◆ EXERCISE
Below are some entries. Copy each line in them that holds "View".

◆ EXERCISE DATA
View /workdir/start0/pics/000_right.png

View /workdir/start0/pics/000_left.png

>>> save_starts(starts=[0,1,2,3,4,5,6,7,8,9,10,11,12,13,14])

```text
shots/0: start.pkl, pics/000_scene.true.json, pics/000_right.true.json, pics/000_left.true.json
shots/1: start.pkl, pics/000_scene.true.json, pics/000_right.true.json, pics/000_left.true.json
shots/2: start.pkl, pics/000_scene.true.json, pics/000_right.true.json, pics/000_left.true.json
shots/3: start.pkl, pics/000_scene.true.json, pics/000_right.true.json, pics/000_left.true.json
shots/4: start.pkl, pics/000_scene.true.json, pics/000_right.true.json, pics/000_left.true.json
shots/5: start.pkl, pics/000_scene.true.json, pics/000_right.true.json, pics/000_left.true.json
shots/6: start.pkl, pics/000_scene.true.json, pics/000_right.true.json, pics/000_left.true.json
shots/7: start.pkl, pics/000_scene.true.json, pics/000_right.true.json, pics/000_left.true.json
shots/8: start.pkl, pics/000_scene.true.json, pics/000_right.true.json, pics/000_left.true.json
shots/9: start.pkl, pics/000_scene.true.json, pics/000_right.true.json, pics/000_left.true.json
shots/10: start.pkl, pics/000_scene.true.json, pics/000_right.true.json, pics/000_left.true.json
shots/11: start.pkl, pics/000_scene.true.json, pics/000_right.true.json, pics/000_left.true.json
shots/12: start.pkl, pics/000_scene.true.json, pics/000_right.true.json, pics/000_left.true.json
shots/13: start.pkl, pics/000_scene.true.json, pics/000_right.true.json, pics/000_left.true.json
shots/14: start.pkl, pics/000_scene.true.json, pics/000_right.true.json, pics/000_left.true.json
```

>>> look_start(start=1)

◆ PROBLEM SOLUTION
View /workdir/start0/pics/000_right.png
View /workdir/start0/pics/000_left.png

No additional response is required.